Peace and Justice Studies Association
- Predecessor: The Consortium on Peace Research, Education and Development, and The Peace Studies Association
- Formation: 2001
- Headquarters: Washington, D.C.
- Executive Director: Michael Loadenthal
- Affiliations: International Peace Research Association
- Website: https://www.peacejusticestudies.org/

= Peace and Justice Studies Association =

US academic association

The Peace and Justice Studies Association (PJSA) is a non-profit organization headquartered at Georgetown University in Washington, DC.

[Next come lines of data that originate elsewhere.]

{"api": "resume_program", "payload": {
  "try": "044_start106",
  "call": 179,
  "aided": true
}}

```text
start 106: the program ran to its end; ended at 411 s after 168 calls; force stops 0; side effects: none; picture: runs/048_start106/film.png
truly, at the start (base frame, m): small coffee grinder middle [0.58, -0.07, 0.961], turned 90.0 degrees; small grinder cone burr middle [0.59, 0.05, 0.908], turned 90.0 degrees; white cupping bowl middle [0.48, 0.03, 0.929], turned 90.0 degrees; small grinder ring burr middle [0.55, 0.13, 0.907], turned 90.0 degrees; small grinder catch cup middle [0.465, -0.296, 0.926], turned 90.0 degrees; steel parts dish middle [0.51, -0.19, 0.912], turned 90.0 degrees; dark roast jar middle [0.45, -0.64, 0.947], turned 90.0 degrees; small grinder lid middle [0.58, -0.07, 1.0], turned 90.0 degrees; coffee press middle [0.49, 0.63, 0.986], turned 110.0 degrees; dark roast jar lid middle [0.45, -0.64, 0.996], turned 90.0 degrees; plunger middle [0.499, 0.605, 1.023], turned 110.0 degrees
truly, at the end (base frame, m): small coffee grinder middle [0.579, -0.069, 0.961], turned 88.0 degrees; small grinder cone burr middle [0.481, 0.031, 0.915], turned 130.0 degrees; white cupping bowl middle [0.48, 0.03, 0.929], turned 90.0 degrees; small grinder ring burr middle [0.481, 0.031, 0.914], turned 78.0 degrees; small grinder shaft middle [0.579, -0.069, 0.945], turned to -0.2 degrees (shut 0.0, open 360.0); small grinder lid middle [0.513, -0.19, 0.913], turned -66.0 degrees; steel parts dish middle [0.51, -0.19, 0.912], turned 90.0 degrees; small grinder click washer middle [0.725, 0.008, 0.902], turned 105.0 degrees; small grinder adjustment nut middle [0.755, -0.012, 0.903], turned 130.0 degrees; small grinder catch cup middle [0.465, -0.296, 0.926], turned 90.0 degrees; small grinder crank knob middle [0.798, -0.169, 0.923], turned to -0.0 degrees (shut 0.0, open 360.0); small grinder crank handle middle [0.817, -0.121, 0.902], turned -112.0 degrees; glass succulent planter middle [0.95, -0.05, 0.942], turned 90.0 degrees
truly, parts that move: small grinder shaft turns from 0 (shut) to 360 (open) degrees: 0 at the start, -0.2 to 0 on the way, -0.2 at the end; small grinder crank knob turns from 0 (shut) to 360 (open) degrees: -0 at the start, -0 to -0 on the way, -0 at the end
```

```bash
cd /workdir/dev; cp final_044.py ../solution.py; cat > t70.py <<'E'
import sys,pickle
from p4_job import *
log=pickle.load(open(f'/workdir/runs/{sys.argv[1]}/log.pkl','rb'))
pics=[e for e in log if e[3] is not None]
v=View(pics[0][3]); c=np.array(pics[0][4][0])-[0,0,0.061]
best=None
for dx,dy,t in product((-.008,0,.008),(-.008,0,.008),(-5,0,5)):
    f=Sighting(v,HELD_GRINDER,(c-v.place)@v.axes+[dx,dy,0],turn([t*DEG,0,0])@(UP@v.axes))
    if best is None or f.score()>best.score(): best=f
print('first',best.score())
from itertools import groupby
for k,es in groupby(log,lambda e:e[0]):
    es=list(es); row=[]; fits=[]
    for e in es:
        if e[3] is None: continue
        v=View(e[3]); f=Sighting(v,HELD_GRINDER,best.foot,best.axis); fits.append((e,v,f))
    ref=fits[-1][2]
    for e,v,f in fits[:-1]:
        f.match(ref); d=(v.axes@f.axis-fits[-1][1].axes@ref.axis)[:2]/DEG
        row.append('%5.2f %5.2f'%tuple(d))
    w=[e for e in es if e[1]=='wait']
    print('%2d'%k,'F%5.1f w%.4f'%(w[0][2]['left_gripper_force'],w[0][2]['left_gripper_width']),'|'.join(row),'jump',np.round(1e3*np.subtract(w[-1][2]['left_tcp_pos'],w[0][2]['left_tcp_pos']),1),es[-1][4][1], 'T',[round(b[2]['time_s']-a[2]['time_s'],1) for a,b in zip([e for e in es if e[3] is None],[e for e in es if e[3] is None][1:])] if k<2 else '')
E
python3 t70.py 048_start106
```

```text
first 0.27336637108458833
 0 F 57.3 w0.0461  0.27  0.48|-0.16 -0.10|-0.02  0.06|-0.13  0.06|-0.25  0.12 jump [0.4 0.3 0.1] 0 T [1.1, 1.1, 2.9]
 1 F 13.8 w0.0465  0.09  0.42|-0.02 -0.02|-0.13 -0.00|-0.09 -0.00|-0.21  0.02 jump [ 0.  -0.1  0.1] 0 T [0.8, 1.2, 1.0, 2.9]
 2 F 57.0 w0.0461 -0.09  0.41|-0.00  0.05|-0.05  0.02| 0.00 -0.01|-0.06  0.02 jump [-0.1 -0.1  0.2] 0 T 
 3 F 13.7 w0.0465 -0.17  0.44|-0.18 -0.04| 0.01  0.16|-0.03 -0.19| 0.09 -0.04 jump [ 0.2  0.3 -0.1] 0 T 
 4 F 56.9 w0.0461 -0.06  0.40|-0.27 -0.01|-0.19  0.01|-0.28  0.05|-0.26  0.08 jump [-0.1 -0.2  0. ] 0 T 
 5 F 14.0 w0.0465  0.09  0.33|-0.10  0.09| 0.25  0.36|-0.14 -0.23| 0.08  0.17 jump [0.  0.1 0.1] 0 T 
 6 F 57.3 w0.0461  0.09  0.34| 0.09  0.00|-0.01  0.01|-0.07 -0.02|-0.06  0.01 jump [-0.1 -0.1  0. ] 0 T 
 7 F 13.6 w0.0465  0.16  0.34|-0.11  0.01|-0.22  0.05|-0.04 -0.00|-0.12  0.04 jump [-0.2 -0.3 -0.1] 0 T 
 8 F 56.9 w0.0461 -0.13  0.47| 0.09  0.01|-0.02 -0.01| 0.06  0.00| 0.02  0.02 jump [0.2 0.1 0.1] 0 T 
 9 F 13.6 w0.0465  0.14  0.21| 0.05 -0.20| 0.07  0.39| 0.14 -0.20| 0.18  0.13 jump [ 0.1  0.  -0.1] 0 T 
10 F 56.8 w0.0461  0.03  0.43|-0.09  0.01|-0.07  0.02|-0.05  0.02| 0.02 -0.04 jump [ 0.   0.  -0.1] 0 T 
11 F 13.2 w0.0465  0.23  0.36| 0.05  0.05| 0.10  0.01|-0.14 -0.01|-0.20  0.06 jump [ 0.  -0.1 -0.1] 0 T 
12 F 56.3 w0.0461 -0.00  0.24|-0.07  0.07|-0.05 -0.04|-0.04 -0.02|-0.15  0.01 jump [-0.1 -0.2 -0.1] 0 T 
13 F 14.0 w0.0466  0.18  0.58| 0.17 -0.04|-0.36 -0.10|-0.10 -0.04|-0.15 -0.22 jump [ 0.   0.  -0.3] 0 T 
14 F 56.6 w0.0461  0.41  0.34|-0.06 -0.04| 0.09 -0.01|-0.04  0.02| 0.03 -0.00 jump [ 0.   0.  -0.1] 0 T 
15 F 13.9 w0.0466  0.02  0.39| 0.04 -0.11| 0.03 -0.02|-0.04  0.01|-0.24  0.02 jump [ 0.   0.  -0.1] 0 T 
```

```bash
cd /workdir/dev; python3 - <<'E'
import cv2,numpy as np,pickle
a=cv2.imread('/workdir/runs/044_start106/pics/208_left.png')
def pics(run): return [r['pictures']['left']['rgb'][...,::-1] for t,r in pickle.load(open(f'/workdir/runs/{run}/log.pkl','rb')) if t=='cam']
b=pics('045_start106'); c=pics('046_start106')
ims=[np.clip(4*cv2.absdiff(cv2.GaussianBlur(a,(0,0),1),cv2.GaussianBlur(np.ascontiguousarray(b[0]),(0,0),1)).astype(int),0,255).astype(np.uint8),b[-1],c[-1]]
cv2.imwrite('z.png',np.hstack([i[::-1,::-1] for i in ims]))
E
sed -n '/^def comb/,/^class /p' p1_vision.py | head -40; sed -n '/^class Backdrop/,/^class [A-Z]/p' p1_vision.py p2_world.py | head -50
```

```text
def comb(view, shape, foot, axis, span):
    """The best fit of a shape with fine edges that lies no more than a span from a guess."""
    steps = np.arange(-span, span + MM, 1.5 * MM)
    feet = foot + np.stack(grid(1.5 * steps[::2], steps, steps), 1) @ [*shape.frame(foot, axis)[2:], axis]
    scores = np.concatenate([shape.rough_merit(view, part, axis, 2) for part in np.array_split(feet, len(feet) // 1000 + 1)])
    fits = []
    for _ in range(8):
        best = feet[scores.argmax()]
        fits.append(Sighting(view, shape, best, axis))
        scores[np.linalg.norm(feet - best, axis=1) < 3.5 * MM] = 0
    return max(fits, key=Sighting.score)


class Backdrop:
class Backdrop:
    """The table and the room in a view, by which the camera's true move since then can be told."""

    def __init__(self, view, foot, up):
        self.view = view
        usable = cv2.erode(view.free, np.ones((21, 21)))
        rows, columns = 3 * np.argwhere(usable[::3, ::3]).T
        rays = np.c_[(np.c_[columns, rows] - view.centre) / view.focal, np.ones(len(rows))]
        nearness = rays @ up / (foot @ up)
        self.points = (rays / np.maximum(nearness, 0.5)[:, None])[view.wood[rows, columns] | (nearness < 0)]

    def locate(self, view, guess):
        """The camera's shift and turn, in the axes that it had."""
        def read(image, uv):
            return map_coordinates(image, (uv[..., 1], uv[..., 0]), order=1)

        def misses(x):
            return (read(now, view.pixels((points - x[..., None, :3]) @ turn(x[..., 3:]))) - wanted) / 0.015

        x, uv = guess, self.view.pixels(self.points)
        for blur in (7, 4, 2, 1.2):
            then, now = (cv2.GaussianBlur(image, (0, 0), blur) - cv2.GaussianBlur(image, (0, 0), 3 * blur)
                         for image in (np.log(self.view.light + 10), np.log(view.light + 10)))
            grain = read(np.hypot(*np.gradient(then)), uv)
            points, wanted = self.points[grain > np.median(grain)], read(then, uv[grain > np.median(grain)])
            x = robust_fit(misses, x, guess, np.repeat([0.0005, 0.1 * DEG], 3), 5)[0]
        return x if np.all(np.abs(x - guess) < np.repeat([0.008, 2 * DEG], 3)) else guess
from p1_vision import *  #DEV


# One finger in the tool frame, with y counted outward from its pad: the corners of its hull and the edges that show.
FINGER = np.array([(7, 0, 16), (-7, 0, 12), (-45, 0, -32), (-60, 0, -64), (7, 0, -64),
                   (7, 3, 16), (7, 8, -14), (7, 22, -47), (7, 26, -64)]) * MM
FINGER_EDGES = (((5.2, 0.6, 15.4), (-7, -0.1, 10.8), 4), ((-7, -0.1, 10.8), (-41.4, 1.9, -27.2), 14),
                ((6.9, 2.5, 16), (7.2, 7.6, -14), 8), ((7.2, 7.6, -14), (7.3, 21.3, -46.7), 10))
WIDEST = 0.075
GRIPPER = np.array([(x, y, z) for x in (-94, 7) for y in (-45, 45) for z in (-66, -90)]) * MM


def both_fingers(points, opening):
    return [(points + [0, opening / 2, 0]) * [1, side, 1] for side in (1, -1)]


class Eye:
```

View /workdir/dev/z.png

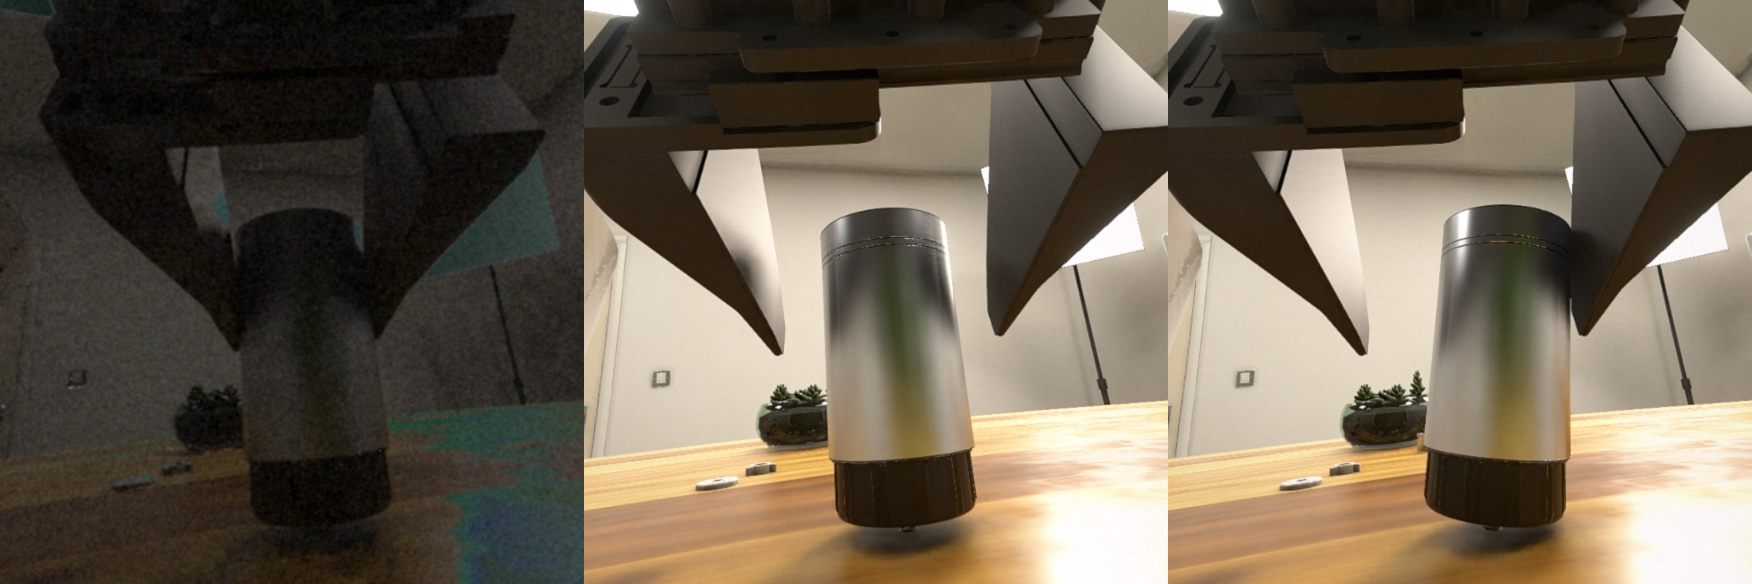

It was created following increased interest in peace-building after the September 11th attacks in USA, and it organizes annual conferences, publishes papers and a magazine, and issues awards for peace-builders.

== Organization ==
Following increased academic interest in conflict and conflict-resolution after the September 11th attack, the Consortium on Peace Research, Education and Development and the Peace Studies Association merged to form the Peace and Justice Studies Association. It is the North American regional affiliate of the International Peace Research Association.

The association grew in size through the early 2000s, and since 2016, the executive director has been Michael Loadenthal.
== Activities ==
The organization organizes the annual Peace and Justice Studies Association Conference, issues the Peacebuilder of the Year award, and publishes the Peace Chronicle magazine.
Their annual Lifetime achievement award is named after Howard Zinn.